PARIS: Advancements in brain implant technology are offering renewed hope for individuals who have lost the ability to speak due to illnesses or accidents, with promising results emerging from two separate studies.
Researchers are making significant strides in addressing communication disorders through the use of brain implants, providing potential solutions for patients who have experienced a loss of speech function.
Pat Bennett, a former dynamic human resources senior executive, was diagnosed over a decade ago with amyotrophic lateral sclerosis (ALS), commonly known as Lou Gehrig’s disease. This neurodegenerative disorder disrupts nerve function, leading to paralysis as the condition progresses. As the disease gradually took away her ability to speak, Pat became a symbol of the challenges faced by those who lose the power of speech due to neurological issues.
Breakthrough in Brain Implants
In a breakthrough study reported in the journal Nature, researchers from Stanford University’s department of neuroscience implanted four small squares, each containing 64 micro-electrodes made of silicone, into Pat’s brain in March of the previous year. These micro-electrodes, located just 1.5 millimeters deep into the cerebral cortex, record electrical signals generated by brain areas associated with language production. These signals are then transmitted outside the skull through cables and processed by an algorithm.

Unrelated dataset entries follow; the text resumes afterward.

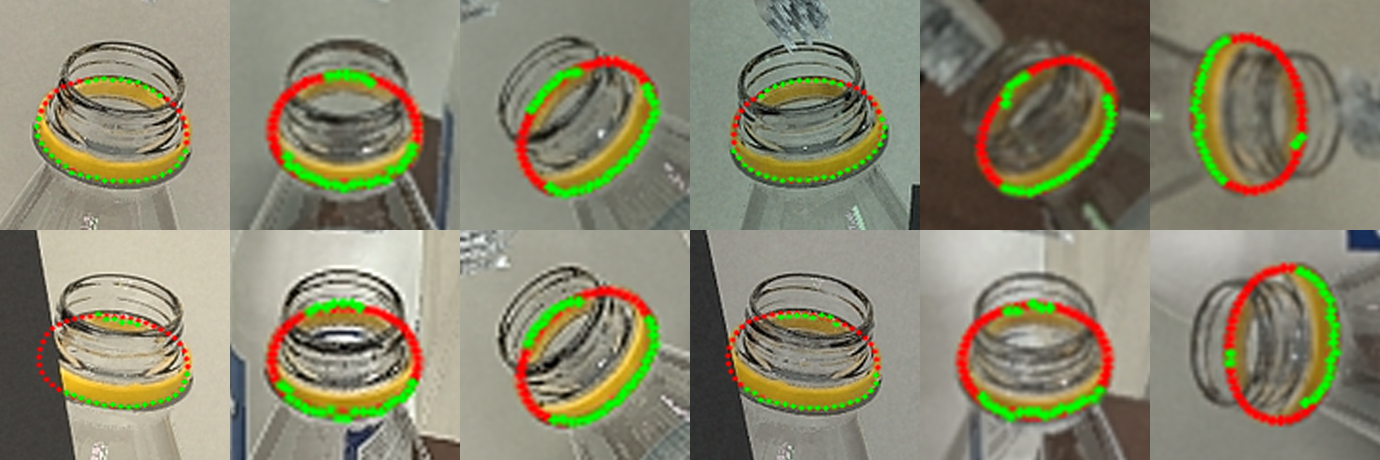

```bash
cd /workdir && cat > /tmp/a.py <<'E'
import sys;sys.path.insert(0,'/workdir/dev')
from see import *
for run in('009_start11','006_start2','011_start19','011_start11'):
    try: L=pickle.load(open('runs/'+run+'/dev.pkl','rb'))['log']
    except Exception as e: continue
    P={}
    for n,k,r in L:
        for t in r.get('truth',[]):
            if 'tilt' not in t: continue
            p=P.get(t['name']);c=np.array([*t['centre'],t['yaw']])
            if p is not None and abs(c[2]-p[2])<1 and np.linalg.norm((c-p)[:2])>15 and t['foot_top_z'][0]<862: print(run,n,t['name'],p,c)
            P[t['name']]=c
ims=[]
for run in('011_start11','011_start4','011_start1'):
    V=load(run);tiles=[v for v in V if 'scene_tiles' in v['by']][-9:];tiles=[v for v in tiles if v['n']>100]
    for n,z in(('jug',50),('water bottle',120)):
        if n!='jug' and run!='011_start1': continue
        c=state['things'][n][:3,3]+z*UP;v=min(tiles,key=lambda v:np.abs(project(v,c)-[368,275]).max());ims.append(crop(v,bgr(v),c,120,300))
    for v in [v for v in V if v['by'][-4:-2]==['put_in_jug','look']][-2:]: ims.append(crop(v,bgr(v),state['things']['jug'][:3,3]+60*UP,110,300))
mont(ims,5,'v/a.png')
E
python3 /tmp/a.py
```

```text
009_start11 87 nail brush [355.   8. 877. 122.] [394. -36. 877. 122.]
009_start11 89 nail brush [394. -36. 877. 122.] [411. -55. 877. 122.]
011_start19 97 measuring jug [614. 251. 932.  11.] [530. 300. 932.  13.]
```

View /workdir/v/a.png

Over a period of four months, the system learned to interpret the signals by associating them with phonemes, the distinct sound units that differentiate words. The signals were processed using a language model, allowing Pat to use a brain-computer interface (BCI) machine to communicate through a screen at a rate exceeding 60 words per minute. Although this rate falls short of a standard conversation, it marks significant progress from previous attempts. Moreover, the error rate for a 50-word vocabulary has dropped to below 10 percent.
A second study, led by Edward Chang and his team at the University of California San Francisco, employed a device with 253 electrodes placed on cortical material. This approach achieved a median rate of 78 words per minute, representing a substantial improvement for the patient, who was able to communicate only at 14 words per minute through head movement interpretation.
Chang’s system uniquely examines signals not only from areas directly linked to language but also from the sensorimotor cortex, which controls facial and oral muscles. This innovation allows for the production of language in various forms, including text, synthetic voice, and an avatar that mirrors a patient’s facial expressions during speech.
The researchers are exploring the development of a wireless version of the implant, which could significantly enhance patients’ independence and social interactions. These advancements hold immense promise for individuals who have lost their ability to speak, offering the potential to restore not only words but also a crucial aspect of identity through communication.